İnsanların personaları vardır. İçi farklıyken, dışarıya bambaşka gösterirler/tanıtırlar kendilerini. Bunu maske olarak düşünebilirsiniz. Bu maskeleri ilk bakışta anlamak mümkün değildir. Kimsenin alnında ''ben aslında yavşağın önde gideniyim, bakma böyle olduğuma'' yazmıyor. Peki kim aslında nasıl biri, nasıl anlayacağız? İnsanlar gerçek karakterlerini olumsuzluklar karşısında gösterir. Terkedilince, sinirlenince, reddedilince vs. nasıl tepkiler veriyorsanız, tam olarak öyle birisiniz demektir. Normalde dünya tatlısı görünen fakat reddedilince karşısındakine zarar vermeye çalışan, kötü sözlerle incitmeye çalışan tiplere denk gelmişsinizdir. Ee reddedilene kadar sen iyiydin, ben iyiydim/güzeldim de, reddedince mi kötü/orospu vs. oldum? Ben aynı benim fakat red, gerçek karakterini göstermene sebep oldu sadece. 

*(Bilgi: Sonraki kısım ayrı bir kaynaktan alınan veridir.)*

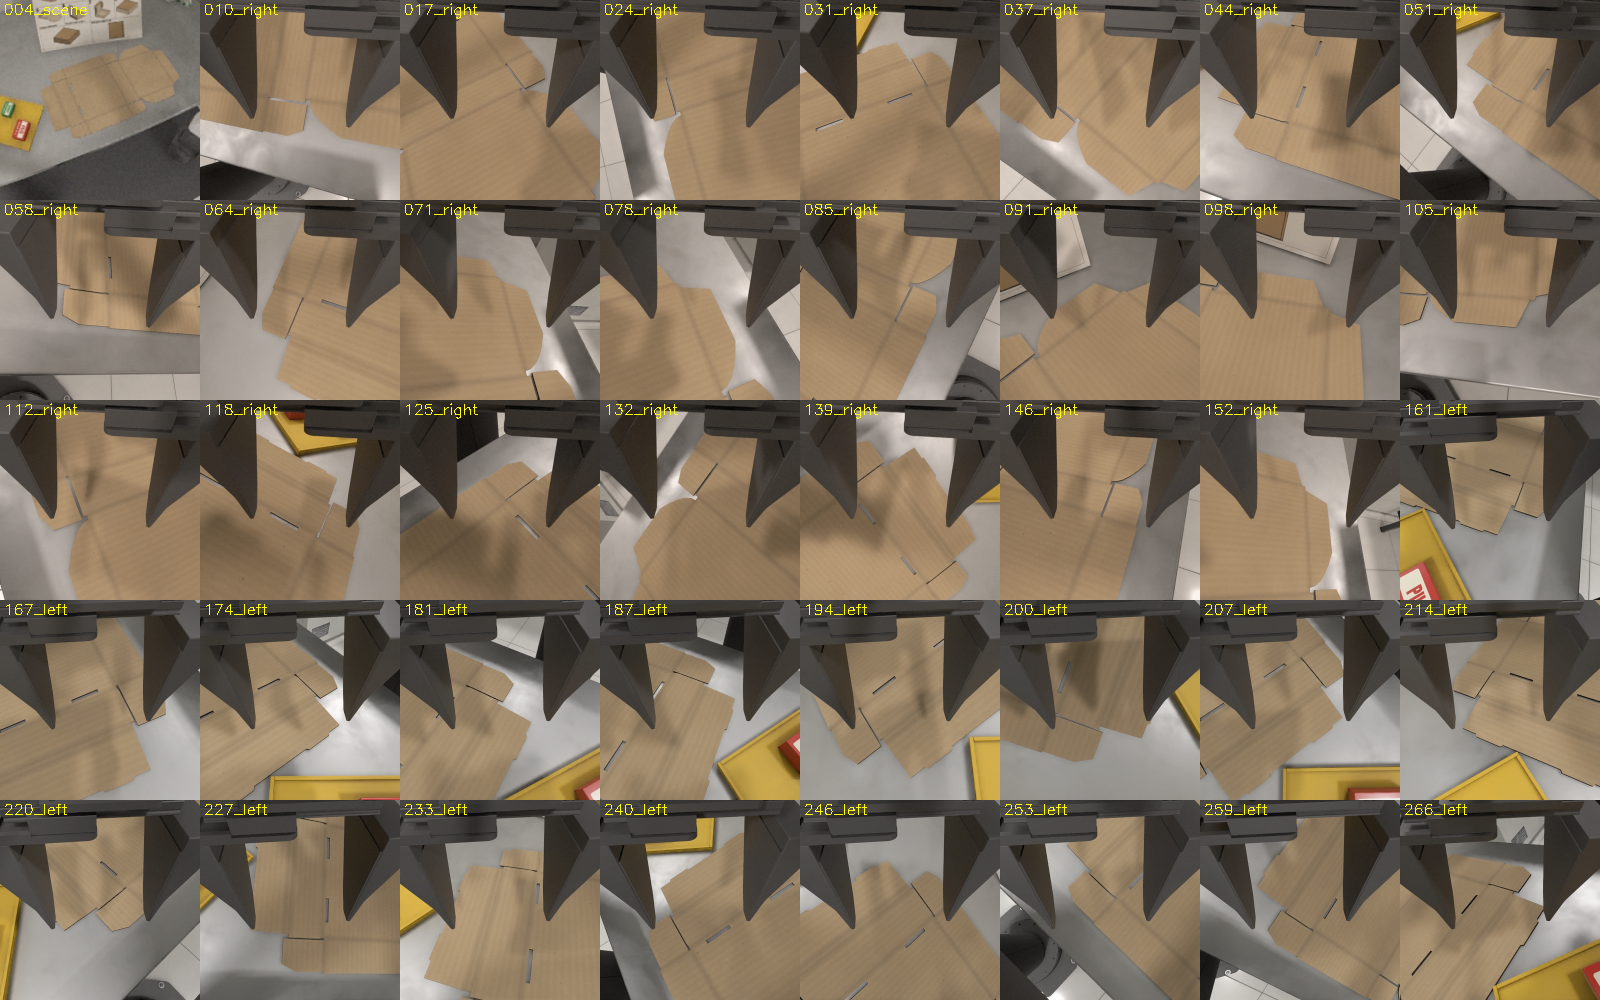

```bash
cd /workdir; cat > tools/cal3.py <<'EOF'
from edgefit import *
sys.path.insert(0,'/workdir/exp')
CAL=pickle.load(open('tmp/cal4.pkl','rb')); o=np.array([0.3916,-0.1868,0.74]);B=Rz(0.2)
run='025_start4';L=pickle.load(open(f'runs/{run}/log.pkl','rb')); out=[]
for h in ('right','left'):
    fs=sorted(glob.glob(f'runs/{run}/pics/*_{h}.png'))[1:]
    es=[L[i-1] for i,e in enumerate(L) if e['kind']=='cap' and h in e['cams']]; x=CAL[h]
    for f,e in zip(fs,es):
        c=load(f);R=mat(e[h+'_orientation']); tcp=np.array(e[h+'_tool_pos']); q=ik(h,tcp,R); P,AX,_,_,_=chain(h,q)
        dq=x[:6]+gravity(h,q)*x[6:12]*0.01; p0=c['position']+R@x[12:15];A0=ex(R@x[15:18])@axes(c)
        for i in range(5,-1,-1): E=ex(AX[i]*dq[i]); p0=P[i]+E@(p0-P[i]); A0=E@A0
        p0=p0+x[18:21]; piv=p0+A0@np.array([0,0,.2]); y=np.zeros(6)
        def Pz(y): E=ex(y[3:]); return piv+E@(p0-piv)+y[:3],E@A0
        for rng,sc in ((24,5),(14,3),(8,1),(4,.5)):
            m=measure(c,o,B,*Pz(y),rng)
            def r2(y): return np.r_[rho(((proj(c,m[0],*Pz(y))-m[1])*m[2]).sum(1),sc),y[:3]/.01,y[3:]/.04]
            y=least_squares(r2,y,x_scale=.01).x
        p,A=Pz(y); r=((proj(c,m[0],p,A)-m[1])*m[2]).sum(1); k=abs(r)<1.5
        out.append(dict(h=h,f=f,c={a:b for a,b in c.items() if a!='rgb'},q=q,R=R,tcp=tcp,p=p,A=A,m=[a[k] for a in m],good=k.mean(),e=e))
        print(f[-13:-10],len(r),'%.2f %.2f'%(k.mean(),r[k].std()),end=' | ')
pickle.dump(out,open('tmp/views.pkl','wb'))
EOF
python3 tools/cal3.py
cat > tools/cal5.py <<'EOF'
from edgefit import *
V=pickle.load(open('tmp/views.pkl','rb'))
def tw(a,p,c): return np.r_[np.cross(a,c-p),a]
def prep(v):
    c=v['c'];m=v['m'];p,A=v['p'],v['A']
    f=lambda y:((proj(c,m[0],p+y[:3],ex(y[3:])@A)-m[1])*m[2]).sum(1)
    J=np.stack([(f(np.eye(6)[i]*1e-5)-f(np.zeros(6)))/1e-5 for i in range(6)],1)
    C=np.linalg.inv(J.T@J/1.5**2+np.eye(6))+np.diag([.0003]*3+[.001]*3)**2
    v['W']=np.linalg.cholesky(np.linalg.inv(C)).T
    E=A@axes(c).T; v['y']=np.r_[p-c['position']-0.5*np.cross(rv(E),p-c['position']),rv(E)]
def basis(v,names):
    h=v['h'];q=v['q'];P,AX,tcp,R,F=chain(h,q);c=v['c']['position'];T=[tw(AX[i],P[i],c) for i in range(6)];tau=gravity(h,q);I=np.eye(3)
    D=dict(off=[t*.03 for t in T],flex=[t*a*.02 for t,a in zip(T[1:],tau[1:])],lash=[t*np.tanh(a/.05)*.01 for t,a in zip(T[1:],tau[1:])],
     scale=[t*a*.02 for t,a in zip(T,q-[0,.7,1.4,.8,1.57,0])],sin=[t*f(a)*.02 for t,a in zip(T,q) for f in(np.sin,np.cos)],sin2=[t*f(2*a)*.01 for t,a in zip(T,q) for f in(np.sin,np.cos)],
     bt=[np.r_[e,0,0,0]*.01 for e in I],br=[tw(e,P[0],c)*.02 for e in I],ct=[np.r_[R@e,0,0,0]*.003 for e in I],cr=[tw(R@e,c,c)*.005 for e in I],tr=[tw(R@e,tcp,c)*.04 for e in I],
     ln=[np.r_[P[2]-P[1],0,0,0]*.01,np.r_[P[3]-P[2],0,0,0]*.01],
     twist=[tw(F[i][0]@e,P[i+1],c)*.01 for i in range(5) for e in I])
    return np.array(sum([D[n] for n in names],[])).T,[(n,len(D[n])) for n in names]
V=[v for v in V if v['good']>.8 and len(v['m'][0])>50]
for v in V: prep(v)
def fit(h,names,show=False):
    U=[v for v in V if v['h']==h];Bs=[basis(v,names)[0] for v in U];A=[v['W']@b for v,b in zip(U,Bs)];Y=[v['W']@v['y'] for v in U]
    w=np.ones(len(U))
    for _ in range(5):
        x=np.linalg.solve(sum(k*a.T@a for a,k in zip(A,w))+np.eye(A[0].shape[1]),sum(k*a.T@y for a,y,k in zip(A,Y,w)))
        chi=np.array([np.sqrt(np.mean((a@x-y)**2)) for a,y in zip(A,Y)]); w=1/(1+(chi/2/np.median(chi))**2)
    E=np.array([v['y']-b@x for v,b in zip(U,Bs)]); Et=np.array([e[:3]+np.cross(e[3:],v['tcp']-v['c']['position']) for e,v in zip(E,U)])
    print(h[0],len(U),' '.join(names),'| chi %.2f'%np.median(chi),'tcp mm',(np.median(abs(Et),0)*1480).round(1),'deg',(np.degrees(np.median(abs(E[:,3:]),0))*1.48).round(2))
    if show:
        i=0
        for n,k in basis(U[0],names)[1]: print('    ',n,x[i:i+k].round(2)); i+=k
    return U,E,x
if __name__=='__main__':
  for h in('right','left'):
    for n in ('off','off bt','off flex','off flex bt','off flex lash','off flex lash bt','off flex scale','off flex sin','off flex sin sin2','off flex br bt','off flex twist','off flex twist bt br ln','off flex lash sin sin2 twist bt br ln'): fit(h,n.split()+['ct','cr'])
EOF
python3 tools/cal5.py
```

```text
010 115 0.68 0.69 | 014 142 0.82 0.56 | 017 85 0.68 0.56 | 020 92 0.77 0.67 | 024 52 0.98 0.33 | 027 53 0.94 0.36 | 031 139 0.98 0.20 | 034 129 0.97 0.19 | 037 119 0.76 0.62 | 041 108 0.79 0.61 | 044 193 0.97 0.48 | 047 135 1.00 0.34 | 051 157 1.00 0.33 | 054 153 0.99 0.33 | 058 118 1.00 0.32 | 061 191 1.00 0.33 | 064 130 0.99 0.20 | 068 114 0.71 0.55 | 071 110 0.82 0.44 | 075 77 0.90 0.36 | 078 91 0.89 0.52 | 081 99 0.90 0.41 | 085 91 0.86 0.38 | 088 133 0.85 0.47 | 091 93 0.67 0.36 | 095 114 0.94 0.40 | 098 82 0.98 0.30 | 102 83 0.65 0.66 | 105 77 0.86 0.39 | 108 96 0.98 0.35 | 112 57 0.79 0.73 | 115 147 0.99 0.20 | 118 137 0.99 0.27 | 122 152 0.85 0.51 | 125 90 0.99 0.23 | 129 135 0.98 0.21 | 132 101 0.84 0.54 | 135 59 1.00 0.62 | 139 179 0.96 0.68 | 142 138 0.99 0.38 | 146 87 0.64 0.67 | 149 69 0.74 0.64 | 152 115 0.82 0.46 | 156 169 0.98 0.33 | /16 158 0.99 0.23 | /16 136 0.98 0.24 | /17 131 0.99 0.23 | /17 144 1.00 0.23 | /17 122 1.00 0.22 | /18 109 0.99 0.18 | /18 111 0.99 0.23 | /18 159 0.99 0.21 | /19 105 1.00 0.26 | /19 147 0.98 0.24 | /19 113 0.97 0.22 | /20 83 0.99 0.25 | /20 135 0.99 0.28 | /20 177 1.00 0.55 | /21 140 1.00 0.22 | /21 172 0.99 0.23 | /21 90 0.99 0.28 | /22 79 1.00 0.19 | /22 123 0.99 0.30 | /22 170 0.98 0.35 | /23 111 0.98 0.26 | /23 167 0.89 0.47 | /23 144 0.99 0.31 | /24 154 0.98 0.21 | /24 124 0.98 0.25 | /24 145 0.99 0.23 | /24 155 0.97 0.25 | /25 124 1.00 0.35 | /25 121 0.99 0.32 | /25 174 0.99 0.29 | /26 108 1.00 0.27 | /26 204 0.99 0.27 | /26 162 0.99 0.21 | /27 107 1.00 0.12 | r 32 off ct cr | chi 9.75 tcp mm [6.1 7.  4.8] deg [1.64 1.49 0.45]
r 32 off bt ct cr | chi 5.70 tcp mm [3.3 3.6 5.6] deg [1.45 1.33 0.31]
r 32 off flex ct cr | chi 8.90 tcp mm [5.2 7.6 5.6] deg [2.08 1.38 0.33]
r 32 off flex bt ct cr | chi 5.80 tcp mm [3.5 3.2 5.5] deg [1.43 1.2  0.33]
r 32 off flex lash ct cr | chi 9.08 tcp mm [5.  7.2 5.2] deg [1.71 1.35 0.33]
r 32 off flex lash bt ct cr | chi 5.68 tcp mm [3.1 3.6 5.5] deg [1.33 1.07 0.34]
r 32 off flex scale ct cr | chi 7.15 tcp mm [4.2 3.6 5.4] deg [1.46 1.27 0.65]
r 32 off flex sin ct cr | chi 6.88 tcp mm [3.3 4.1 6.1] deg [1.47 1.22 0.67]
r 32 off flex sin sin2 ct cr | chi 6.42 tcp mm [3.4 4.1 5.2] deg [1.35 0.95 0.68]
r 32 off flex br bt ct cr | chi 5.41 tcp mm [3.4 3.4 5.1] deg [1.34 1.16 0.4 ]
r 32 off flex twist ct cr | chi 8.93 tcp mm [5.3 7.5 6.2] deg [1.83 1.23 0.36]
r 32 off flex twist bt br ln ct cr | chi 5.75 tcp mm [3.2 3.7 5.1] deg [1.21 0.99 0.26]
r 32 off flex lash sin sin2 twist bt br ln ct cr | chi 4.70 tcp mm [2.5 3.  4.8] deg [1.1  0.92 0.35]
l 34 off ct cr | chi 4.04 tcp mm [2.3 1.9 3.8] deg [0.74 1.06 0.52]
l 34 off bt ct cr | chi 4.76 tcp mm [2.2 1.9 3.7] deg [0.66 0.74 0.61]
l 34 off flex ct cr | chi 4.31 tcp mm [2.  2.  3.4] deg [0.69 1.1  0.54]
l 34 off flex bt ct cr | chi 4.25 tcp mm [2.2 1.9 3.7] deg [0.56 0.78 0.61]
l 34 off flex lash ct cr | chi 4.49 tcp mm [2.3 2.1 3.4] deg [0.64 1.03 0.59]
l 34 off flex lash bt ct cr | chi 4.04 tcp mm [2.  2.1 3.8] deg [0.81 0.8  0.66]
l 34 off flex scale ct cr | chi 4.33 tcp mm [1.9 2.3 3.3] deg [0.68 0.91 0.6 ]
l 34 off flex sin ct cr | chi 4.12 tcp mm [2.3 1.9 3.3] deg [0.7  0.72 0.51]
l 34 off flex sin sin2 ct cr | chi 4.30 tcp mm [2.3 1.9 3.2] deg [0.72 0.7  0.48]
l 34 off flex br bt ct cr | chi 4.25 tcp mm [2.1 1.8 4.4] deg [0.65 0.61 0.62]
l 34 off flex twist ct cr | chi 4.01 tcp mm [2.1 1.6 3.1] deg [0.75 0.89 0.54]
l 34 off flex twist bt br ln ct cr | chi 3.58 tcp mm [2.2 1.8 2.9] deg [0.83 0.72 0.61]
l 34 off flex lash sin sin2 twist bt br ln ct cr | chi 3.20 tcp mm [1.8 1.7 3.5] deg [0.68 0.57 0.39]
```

İyi olmak, iyi kalmak kolay değil. Yine de her defasında çiçek açan ümitlerle iyiye olan inancımızı yitirmeyelim. Dünya zaten kötü. Daha fazla kötülüğe de ihtiyacı yok. Ben iyiye inanmayı tercih ediyorum. Tüm olumsuzluğa rağmen içi, kalbi güzel insanlar var. Vazgeçmeye yakın olduğumuz her noktada, umarım tekrar tekrar karşımıza çıkarlar.